Mas, terminando o repasto, o boiadeiro mostrou quem era.

– Menino – chamou ele, puxando um maço grande de cédula de alto valor – , vá me comprar um sorvete.

– A quem tenho a honra? – disse então Corró, com uma mesura.

– Pode me chamar de Cavalcanti.

– Caro Senhor Cavalcanti, além do sorvete não lhe apetece um docinho caseiro?

O rolo de cédula continuava na mão do boiadeiro.

– Rodelas de banana? É o doce preferido da clientela. Carambola? Caju em caldas? – ofereceu Madame Carmen, mulher de Corró, que acompanhava a conversa e armou um sorriso cativante.

Sorvete tomado, docinho saboreado. Corró, que era de Belmonte. Levou Cavalcanti para conhecer os pontos principais da cidade.

Voltaram tarde à Pensão Vasco. Mas de dez da noite. Cavalcanti soltou um bocejo de desgovernar queixo e preparou-se para se recolher.

– Já? Tão cedo assim?

– Durmo com as galinhas.

– Que desperdício? – disse Corró. – Eu ia lhe propor companhia mais calorosas…

– Onde? Quem? – interessou-se Cavalcanti.

– Aqui mesmo. Uma rodinha de pôquer.

– Mas eu não sei jogar…

– O amigo olha, aprende logo, daí a pouco está ensinando…

Foram ao jogo. As rodadas de pôquer começavam às 23 h na Pensão Vasco, reunindo coronéis, gerentes de banco, comerciantes abastados. O boiadeiro Cavalcanti conseguiu perder pouco na primeira noite. Na segunda, contabilizou prejuízo maior. Mas aquele rolo de notas bancárias, alvo de olhares ávidos, diminuía com um ritmo que, na opinião dos parceiros, caracterizava a marcha lenta.

Ainda bem que, na terceira noite, o boiadeiro Cavalcanti colocou o maço ostensivamente no tampo da mesa, ao seu lado. Era um desafio acintoso. Devia haver ali uma bolada. Corró e seus amigos trocaram olhares enviesados, engolindo em seco.

– Um uísque, Coronel Cavalcanti – aventurou Corró.

Madame Cármen, em pessoa, trouxe a dose ambarina em pequena bandeja com toalha rendada.

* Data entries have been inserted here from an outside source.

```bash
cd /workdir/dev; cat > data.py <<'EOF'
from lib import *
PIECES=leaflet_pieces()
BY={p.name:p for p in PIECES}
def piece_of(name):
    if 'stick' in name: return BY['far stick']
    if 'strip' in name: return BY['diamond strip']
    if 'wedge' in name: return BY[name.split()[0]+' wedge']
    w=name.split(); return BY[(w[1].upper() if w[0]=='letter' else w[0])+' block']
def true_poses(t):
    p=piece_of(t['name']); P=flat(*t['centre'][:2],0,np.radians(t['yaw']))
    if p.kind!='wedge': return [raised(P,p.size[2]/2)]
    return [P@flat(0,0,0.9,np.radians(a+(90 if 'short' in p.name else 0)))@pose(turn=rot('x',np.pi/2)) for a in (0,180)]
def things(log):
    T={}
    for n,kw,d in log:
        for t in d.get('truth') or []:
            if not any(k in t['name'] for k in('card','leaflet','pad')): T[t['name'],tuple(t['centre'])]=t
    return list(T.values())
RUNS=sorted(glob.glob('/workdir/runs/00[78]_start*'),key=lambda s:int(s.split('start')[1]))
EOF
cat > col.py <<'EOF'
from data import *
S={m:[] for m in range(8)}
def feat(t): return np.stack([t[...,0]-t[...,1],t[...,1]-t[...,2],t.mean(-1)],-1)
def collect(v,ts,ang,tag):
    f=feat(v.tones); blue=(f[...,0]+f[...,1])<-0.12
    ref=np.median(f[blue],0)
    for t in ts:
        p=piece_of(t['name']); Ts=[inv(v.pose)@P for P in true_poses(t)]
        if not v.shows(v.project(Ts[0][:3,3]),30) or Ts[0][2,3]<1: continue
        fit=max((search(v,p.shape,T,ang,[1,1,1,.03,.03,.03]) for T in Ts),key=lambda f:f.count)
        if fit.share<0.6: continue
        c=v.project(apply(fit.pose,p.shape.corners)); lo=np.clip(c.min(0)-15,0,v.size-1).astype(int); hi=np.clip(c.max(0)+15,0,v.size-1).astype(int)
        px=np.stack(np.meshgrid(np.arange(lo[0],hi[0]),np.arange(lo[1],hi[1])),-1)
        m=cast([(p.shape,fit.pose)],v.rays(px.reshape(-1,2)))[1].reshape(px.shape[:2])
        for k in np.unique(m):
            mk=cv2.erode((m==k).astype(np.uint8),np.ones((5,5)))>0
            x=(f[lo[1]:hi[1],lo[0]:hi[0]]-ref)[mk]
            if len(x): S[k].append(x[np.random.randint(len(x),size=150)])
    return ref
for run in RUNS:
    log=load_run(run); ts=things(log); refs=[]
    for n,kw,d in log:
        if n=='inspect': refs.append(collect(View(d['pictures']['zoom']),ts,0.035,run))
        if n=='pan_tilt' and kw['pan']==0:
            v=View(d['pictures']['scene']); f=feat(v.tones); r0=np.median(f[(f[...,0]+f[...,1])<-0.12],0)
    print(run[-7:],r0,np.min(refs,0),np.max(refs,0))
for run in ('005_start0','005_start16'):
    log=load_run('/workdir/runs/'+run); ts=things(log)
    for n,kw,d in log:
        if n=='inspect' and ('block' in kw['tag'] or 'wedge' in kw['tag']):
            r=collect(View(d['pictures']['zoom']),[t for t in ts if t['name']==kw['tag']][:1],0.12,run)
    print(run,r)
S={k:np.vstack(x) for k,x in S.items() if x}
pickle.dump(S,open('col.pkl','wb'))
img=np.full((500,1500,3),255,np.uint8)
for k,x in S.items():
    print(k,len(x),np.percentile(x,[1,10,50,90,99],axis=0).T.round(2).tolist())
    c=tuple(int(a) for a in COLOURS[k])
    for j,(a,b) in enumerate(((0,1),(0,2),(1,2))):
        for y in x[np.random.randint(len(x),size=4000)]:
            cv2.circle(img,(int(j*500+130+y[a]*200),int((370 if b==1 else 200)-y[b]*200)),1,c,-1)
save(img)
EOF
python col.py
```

– Esse é do bom, envelhecido 28 anos, a marca preferida da clientela.

– Hoje eu topo tudo – avisou Boiadeiro – Estou com a cachorra. É tudo ou nada, oito ou oitenta.

Os jogadores se entreolharam. Boiadeiro engoliu uma talagada e propôs em voz tímida que fossem dobradas, até mesmo triplicada as apostas. Estava cansado daquele joguinho fraco, maneiro. E assim se fez aquela noite na Pensão Vasco.

Numa sala próxima, Madame Cármen ouvia tudo e esfregava as mãos, prelibando perfumes franceses e sedas da China.

Quem imaginava um final diferente não conhece os modelos da esperteza humana. Isso mesmo , senhores: o vaqueiro ou boiadeiro Cavalcanti entrou em súbita maré de sorte e, ao cabo de três horas, já havia tomado uma parte da safra futura dos coronéis e o salário vindouro dos gerentes de bancos. Uma pequena fortuna.

Moral da historia: “Se um tigre invade um templo e não quer sair, melhor incorporá-lo ao ritual “.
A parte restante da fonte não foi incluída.